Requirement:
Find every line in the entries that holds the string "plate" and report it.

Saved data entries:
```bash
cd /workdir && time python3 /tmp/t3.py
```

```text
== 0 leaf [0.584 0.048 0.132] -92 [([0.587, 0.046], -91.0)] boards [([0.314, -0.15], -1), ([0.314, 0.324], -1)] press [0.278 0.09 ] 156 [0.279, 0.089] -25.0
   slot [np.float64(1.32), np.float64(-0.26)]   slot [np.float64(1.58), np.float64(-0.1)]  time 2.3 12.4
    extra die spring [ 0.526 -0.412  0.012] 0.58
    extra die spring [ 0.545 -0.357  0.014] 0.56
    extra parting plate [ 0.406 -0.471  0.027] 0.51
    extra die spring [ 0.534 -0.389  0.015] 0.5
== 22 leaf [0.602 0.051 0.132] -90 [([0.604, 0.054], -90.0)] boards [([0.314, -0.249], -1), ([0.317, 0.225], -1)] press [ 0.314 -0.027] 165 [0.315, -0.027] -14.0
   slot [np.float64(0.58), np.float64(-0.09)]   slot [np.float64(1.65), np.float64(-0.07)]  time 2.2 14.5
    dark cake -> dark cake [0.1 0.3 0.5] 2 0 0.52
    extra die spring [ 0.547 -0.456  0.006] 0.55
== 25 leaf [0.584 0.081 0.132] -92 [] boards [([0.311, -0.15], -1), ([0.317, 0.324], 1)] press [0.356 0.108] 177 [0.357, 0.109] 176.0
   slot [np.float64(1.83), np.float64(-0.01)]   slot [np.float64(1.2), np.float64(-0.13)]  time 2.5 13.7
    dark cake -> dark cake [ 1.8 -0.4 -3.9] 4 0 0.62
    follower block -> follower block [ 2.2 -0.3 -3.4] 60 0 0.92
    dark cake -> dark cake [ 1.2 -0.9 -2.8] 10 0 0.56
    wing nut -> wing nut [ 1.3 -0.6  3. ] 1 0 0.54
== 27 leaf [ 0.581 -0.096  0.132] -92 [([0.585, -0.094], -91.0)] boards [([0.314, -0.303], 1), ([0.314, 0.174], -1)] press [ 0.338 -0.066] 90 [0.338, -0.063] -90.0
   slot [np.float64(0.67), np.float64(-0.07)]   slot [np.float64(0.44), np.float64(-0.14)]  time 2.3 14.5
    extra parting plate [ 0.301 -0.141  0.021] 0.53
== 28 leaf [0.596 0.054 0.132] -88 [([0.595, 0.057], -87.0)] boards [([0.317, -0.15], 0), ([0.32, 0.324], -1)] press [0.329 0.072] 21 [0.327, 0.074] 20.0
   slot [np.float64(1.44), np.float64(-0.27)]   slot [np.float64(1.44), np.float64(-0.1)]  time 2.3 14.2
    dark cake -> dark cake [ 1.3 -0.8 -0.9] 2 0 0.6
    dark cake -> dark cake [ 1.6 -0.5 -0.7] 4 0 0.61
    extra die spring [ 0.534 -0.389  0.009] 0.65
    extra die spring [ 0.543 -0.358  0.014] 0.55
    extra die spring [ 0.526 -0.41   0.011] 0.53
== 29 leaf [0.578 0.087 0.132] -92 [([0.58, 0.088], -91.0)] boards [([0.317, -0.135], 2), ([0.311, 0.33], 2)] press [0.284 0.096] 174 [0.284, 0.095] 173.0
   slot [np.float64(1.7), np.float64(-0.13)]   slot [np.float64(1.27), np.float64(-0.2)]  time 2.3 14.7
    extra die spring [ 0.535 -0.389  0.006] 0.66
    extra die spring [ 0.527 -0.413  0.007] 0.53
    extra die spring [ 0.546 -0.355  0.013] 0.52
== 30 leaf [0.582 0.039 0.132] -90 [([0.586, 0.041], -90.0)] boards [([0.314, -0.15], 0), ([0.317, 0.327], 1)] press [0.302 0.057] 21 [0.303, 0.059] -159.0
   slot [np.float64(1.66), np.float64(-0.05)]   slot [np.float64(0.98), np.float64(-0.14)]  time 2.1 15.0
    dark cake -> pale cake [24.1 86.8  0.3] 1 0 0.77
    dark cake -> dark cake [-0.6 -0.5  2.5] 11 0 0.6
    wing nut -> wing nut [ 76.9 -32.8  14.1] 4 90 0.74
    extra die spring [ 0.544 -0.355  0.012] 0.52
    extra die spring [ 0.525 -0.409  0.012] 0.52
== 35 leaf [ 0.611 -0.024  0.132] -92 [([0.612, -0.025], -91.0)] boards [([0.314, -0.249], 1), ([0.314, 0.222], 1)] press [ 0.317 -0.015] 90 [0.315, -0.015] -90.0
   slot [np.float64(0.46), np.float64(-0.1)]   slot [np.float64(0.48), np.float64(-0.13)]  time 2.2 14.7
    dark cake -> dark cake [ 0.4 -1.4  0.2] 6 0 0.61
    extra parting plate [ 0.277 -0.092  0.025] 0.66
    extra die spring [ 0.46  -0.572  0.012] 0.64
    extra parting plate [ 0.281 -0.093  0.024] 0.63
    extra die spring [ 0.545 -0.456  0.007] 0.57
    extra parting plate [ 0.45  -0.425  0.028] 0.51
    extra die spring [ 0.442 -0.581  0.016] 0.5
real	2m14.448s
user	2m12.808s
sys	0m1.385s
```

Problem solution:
    extra parting plate [ 0.406 -0.471  0.027] 0.51
    extra parting plate [ 0.301 -0.141  0.021] 0.53
    extra parting plate [ 0.277 -0.092  0.025] 0.66
    extra parting plate [ 0.281 -0.093  0.024] 0.63
    extra parting plate [ 0.45  -0.425  0.028] 0.51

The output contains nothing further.